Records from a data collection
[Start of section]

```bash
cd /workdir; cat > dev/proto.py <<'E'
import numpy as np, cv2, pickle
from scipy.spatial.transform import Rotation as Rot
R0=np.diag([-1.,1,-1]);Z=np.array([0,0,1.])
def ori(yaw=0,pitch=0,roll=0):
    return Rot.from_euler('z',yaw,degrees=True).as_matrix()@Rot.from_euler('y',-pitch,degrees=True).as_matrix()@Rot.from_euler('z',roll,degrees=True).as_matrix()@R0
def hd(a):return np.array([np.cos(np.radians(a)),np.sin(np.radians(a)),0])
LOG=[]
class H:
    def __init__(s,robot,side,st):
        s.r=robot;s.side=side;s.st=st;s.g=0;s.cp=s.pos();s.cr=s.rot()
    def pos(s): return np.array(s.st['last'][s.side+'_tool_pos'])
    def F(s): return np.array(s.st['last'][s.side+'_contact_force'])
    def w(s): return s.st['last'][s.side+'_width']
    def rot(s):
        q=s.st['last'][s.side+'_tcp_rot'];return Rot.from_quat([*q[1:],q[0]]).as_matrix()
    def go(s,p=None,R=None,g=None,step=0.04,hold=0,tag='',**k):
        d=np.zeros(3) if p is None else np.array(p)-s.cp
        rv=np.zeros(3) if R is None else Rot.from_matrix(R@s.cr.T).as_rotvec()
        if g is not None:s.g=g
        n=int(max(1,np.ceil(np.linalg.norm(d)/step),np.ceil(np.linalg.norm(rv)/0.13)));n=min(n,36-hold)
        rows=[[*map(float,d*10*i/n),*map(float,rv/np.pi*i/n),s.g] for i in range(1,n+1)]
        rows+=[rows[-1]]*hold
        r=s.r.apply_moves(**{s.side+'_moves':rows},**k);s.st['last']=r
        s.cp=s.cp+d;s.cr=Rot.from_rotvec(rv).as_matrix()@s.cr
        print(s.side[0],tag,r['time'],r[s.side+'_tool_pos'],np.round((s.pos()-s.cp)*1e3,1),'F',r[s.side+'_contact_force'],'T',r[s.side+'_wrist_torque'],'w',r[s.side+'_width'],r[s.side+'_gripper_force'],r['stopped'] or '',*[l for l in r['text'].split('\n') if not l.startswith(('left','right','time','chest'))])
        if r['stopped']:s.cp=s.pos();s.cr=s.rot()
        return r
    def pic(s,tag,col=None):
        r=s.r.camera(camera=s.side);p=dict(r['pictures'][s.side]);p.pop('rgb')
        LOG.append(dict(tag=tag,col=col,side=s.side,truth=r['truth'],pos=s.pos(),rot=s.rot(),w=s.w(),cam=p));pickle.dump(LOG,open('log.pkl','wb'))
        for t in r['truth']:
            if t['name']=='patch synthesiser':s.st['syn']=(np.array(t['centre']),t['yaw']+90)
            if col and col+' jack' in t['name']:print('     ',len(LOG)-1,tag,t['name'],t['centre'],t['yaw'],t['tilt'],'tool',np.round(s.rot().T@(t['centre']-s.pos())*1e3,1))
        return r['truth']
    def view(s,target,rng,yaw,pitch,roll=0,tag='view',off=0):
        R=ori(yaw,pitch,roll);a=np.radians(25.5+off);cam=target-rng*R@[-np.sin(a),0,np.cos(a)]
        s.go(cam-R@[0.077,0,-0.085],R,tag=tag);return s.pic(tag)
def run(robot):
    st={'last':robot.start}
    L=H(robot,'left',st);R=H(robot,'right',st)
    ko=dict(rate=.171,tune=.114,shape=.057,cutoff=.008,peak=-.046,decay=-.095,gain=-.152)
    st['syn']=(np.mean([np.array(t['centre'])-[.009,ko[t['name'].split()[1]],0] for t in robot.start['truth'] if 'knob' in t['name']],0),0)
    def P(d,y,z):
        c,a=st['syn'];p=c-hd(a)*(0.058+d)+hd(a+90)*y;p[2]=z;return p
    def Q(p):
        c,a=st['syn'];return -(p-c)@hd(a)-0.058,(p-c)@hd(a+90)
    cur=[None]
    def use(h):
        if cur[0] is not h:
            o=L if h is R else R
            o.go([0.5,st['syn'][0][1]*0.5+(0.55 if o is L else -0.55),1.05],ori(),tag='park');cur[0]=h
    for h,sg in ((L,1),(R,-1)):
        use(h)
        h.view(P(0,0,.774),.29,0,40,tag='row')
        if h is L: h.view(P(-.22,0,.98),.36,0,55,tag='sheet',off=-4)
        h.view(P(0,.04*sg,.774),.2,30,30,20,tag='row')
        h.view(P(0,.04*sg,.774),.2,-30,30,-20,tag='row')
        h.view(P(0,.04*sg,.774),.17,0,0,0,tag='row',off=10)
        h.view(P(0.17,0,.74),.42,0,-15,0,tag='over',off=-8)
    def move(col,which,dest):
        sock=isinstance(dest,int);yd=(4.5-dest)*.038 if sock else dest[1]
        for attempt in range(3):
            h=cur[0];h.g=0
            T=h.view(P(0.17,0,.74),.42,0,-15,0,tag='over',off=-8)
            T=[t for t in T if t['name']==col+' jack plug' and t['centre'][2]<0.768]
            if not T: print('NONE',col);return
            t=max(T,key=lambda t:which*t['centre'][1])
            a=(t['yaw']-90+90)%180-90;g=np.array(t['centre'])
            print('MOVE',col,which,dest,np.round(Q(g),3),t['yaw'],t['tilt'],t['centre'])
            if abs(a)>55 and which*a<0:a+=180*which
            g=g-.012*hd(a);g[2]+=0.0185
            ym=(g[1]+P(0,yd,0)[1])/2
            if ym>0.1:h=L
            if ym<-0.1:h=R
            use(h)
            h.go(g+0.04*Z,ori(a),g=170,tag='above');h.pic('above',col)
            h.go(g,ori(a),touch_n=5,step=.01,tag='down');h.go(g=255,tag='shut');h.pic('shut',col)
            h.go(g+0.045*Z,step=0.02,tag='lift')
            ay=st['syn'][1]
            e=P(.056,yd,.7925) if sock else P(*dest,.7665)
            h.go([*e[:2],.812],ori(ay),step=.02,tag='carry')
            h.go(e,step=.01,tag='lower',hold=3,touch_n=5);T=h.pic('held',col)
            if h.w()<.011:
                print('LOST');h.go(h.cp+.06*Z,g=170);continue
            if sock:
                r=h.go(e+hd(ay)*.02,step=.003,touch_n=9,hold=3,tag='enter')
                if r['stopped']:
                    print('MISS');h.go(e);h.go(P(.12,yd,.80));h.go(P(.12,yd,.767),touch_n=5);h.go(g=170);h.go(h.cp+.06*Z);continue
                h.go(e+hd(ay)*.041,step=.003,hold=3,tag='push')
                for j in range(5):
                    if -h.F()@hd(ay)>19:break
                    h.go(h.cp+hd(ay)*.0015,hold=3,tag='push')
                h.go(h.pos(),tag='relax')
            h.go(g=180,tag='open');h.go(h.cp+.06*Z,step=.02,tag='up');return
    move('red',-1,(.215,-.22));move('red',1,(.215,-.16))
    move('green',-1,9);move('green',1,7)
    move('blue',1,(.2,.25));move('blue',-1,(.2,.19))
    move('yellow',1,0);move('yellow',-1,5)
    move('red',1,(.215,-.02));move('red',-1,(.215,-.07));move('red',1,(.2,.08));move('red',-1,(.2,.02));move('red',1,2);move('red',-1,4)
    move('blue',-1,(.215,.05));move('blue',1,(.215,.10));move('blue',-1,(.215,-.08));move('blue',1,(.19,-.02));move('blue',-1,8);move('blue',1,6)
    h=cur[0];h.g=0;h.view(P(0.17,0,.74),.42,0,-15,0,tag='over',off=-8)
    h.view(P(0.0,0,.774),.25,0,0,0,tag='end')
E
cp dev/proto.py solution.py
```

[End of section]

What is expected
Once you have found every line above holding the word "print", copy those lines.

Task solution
        print(s.side[0],tag,r['time'],r[s.side+'_tool_pos'],np.round((s.pos()-s.cp)*1e3,1),'F',r[s.side+'_contact_force'],'T',r[s.side+'_wrist_torque'],'w',r[s.side+'_width'],r[s.side+'_gripper_force'],r['stopped'] or '',*[l for l in r['text'].split('\n') if not l.startswith(('left','right','time','chest'))])
            if col and col+' jack' in t['name']:print('     ',len(LOG)-1,tag,t['name'],t['centre'],t['yaw'],t['tilt'],'tool',np.round(s.rot().T@(t['centre']-s.pos())*1e3,1))
            if not T: print('NONE',col);return
            print('MOVE',col,which,dest,np.round(Q(g),3),t['yaw'],t['tilt'],t['centre'])
                print('LOST');h.go(h.cp+.06*Z,g=170);continue
                    print('MISS');h.go(e);h.go(P(.12,yd,.80));h.go(P(.12,yd,.767),touch_n=5);h.go(g=170);h.go(h.cp+.06*Z);continue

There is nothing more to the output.